Like, say you're debating whether or not to go for the Oracle. To keep things simple, I'll assume that no one else is competing for it, and that you're going to use it to pick up Metal Casting. My intuition is that, for industrious leaders, that's usually a strong play, but for leaders who aren't industrious it's usually not worth it. But I'll check if the math agrees.

Getting the Oracle requires meditation (79 beakers), priesthood (59 beakers), and 100 hammers. I won't count mysticism since you'll probably need that anyway and you might have started with it. The reward is metal casting- 450 beakers for free. This is with standard/monarch/quick speed settings. I suppose we should also discount the 1.2 prerequisite bonus, so you only need to research (79+59)/1.2=115 beakers. Those aren't totally wasted, since you would have needed meditation and priesthood eventually anyway, but probably not for a very long time.

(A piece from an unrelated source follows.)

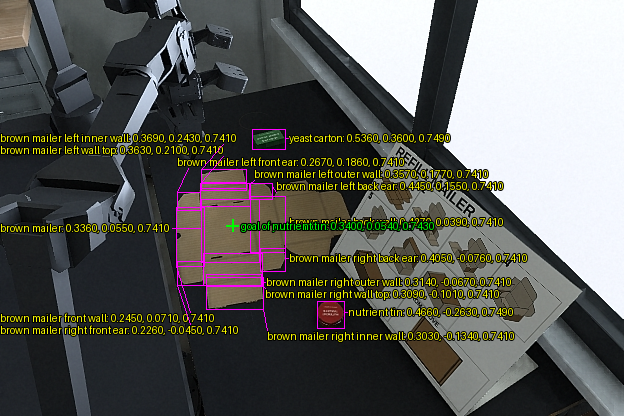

Total (nominal) cost: 115 beakers, 100 hammers.

The 115 beakers would be devalued by inflation over the time you spend researching them. However, the same is true for anything else you research also, so it's the same cost as anything else (bronze working, for example, is almost the same). Same goes for the 100 hammers.

However, chances are you wouldn't have researched metal casting so early, so you have to discount those 450 beakers. You'd need to estimate what turn you would have normally researched it on. If you assume that 20h = 1 hpt (I think that underestimates early game hammers, but nevermind), then an 80h forge is worth 4 hpt, and is therefore a good investment for cities making more than 16 base hpt. Even counting slavery, there aren't many cities like that early in the game.

(since this is getting really complicated, I'm going to ignore all the other benefits like the Colossus, triremes, happiness, Prophet points, etc. and just focus only on the hammer benefits of early forges).

Let's say that, when we first finish the Oracle, there aren't any cities where it's worth building a forge. But 20 turns later you build 2- one in the capital making 24hpt, and 1 in another city making 20 hpt. So that's a total of 3hpt "profit" from the forges, which we'd say is worth 60 regular hammers. But that came 20 turns after the Oracle was finished, so it gets discounted by half, to be worth only 30 hammers at the time the Oracle was built.

So, in hammers, you've traded 100 hammers for 30 hammers. Not a good trade.

Let's say that you would have normally researched Metal Casting 20 turns after the date you got the oracle. So that would make it worth, equivalently, 225 beakers. Minus the 115 you invested in priesthood and meditation, gives 110 beakers profit.

So in this situation, building the Oracle gives a very rough equivalent of +110 beakers, -70 hammers. Using Seven's points system that comes to -20 points, for a net loss. So roughly speaking the math agrees with my intuition that it's not a great deal for non-industrious leaders, especially compared to the benefits of getting earlier math and an extra settler.

On the other hand, for an industrious leader, things change quite a bit. Now the Oracle is 67 hammers, and forges cost only 40 base hammers. So the profit from the early forges is 70 hammers, and metal casting would probably be worth more as well since you'd want to research it earlier. But even without that, you're getting +3 hammers, +110 beakers, or +345 points.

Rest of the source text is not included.